В отличие от Надёжи, сломя голову полетевшей к службам, Мелания удалилась не спеша, но даже не взглянув больше на Парашу. Зато Параша не отрывала глаз от ее ссутуленной спины. Гадина, ах гадина! Ну ничего, вот тебе ступенечка впереди, ох и расквасишь ты сейчас свой длинный нос! Нутко подошвой о скользкой краешек… Вот-вот-вот… Хлоп!

…Мелания не упала, даже не споткнулась. Худая, наглая спина ее как ни в чем не бывало плыла прочь. Параша ощутила странную тоску, вроде тошноты. С ней что-то не так, сильно не так. Испуганный взгляд девочки скользнул по разбросанным в траве моточкам. Надо собрать. Страшно… Параша осторожно подняла руку: рука слушается, вот пальцы поднимают железный крючок. Глаза видят… вон, как блестит радугой просыпавшаяся из мешочка бисерная крупа… Стукнуло, упавши, задетое локтем полено. Она слышит. Что же тогда отказало, что-то такое, что всегда с нею, как зренье и слух… Она хотела, чтоб Меланья упала.
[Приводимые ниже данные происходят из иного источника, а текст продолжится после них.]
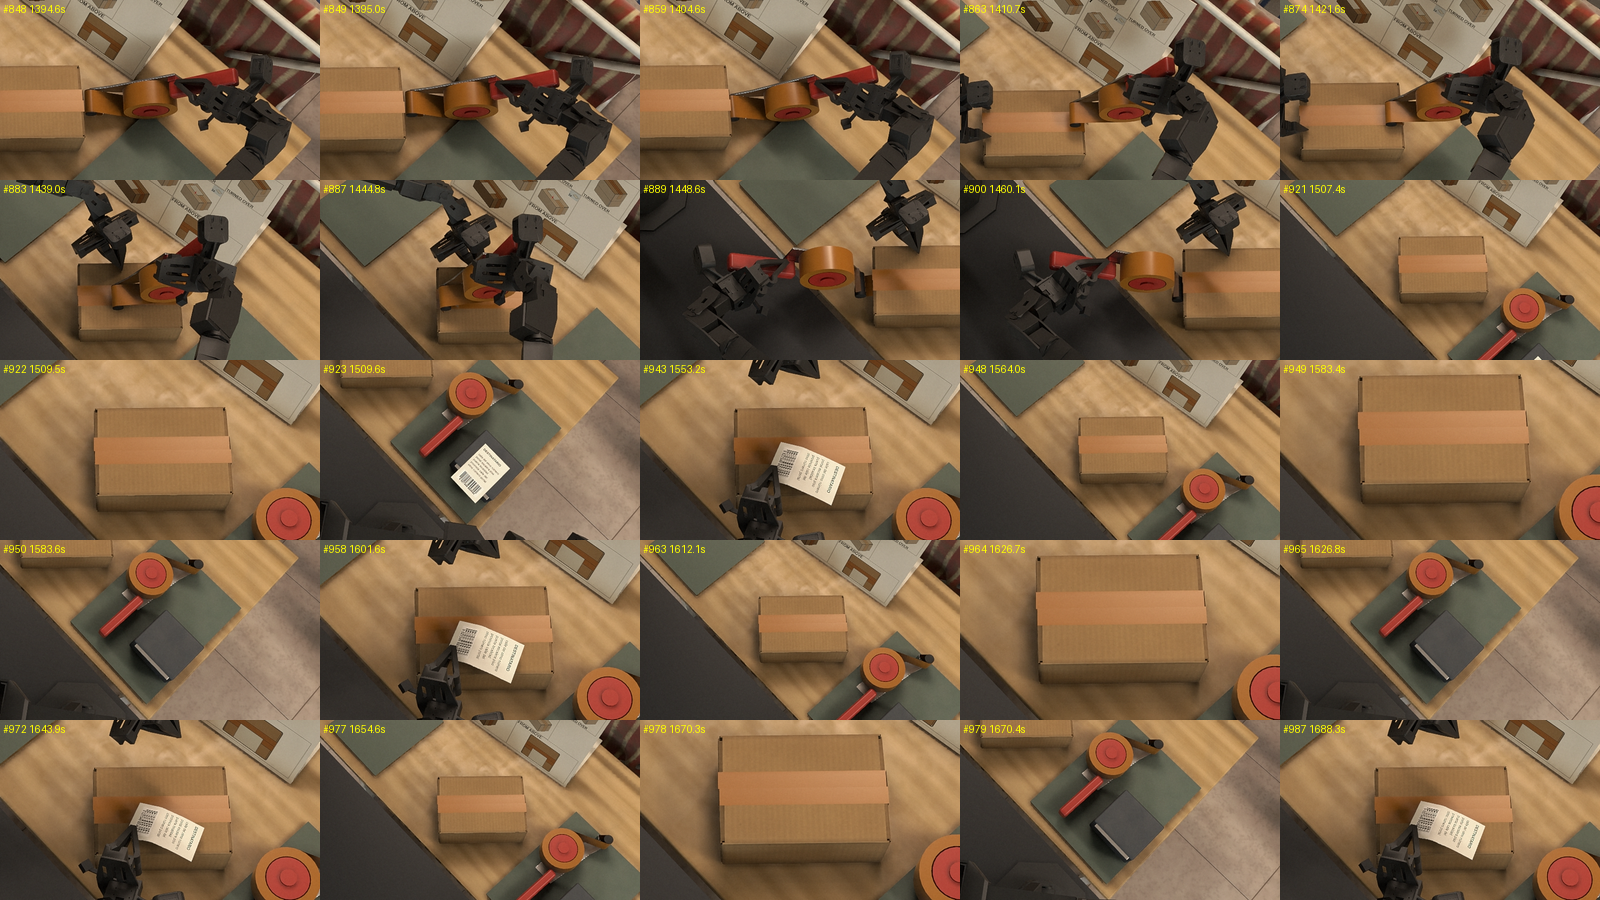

Та должна была поскользнуться. Неужели… ну да, здесь святая земля в круге стен. Вот оно что.

Параша зябко обхватила руками плечи: какой беспомощной, хуже, чем слепой или глухой, она себя ощутила… За три года, что минули со смерти бабки, дар сделался частью ее самой. Три года – огромный срок для ребяческой жизни, и Параша привыкла чувствовать, будто всегда, сколько живет, умела заговорить руду, унять лихорадку, учуять под землей воду. Небольшие зловредства тоже удавались сами собой: напустить на человека икоту или спотычку было Параше так же просто, как задуть свечу или сорвать цветок. Ну чего четвертую седмицу валяют дурака Нелли с Катькой? Она не хочет, не хочет здесь оставаться так долго!

– Да ты плачешь, касатка? – Марфуша присела на корточки рядом с Парашей. – Что сестрица Мелания Надёжку прибила? Не стоит того. У нас игуменья-мать добрая, в другом монастыре и покалечить могут, коли не угодишь. У нас все знают, мать Евдоксия калечить не позволит.